Children with parents behind bars are more likely than their peers to have ADHD, learning disabilities, chronic stress, and behavioral problems.
We know the psychological harms caused by doing time in prison. But those negatives also filter down to the children of people behind bars. A recent study shows that the incarceration of a parent may affect the health of children as much as or more than divorce or even the death of a parent.
Kristin Turney, Ph.D., a researcher from the University of California, Irvine, presented her findings at the 109th Annual Meeting of the American Sociological Association in San Francisco. She argues that having a parent in prison is independently associated with negative health outcomes for children.
There appears to be a link between having a parent in prison and issues like learning disabilities, attention deficit hyperactivity disorder (ADHD), behavioral problems, and social or developmental delays in children. Researchers will need to study the issue further to prove that the incarceration of a parent is causing these disorders.
“This study finds that, for at least some health conditions, there’s a relationship between parental incarceration and children’s health.

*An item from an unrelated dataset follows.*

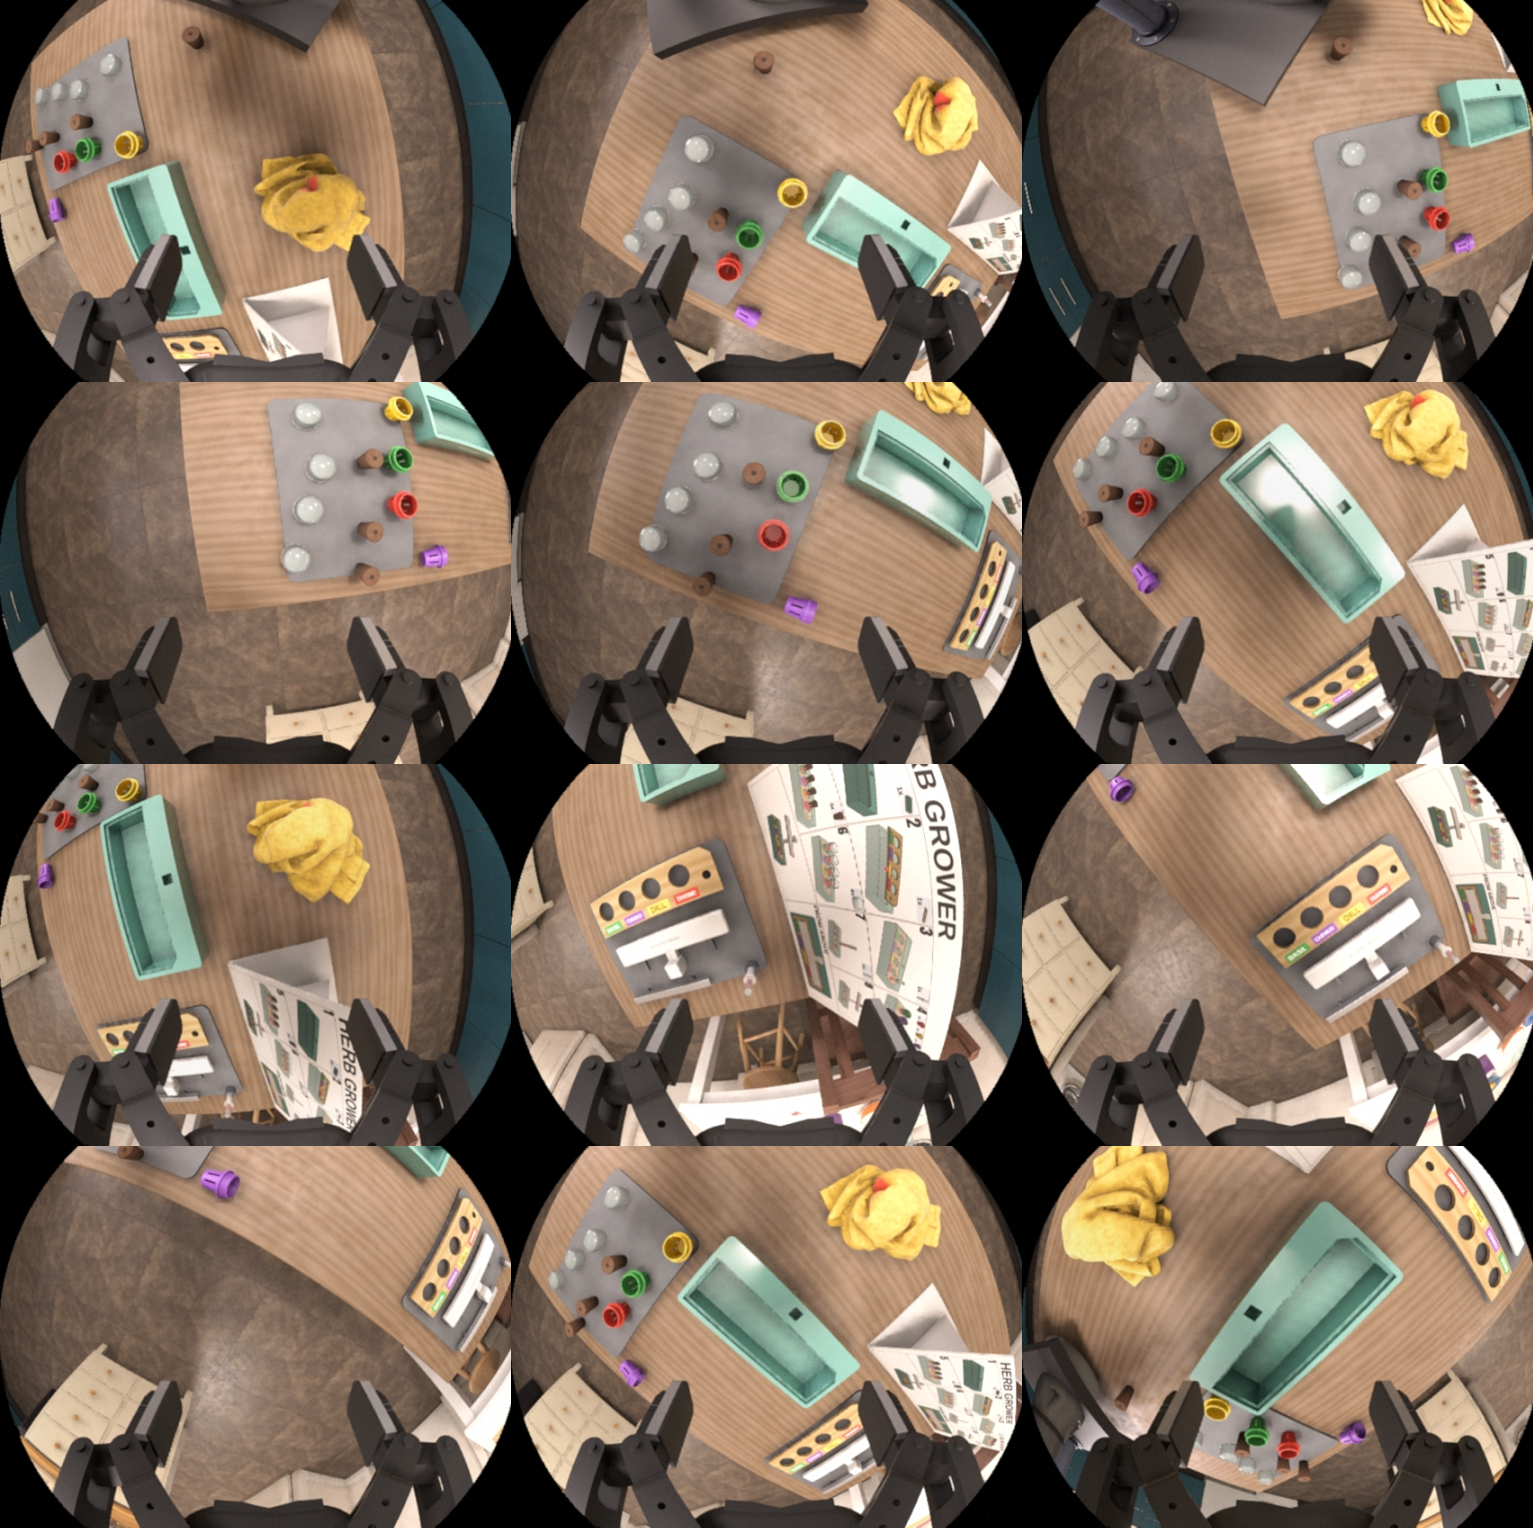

But incarceration isn’t equally related to all of children’s health conditions,” said Turney.
Turney looked at several factors of overall health, including any learning disabilities, anxiety and depression, obesity, activity limitations, and chronic school absences.
Obesity affected the largest number of children in the study, nearly 16 percent. Asthma, learning disabilities, and ADHD were also common. Children with a parent in prison were also more likely to have ADHD than children affected by divorce or the death of a parent.
Stress was especially common in children with parents behind bars. Incarceration appeared to most strongly affect “those that have strong stress-related pathways, suggesting that the stress of incarceration [spreads] to children of the incarcerated,” Turney said.
“It’s common to think about incarcerated individuals as being social isolates. But incarcerated individuals are connected to families. They’re romantic partners. They’re fathers. And their incarceration can have spillover effects for those connected to them,” Turney said.
Turney used data from the 2011-2012 National Survey of Children’s Health, which included more than 95,000 children younger than 17 in the U.S.
“There has been a growing body of literature that studies how parental incarceration affects the well being of children. But this is the first study that broadly considers a wide array of physical and mental health outcomes in children,” Turney said.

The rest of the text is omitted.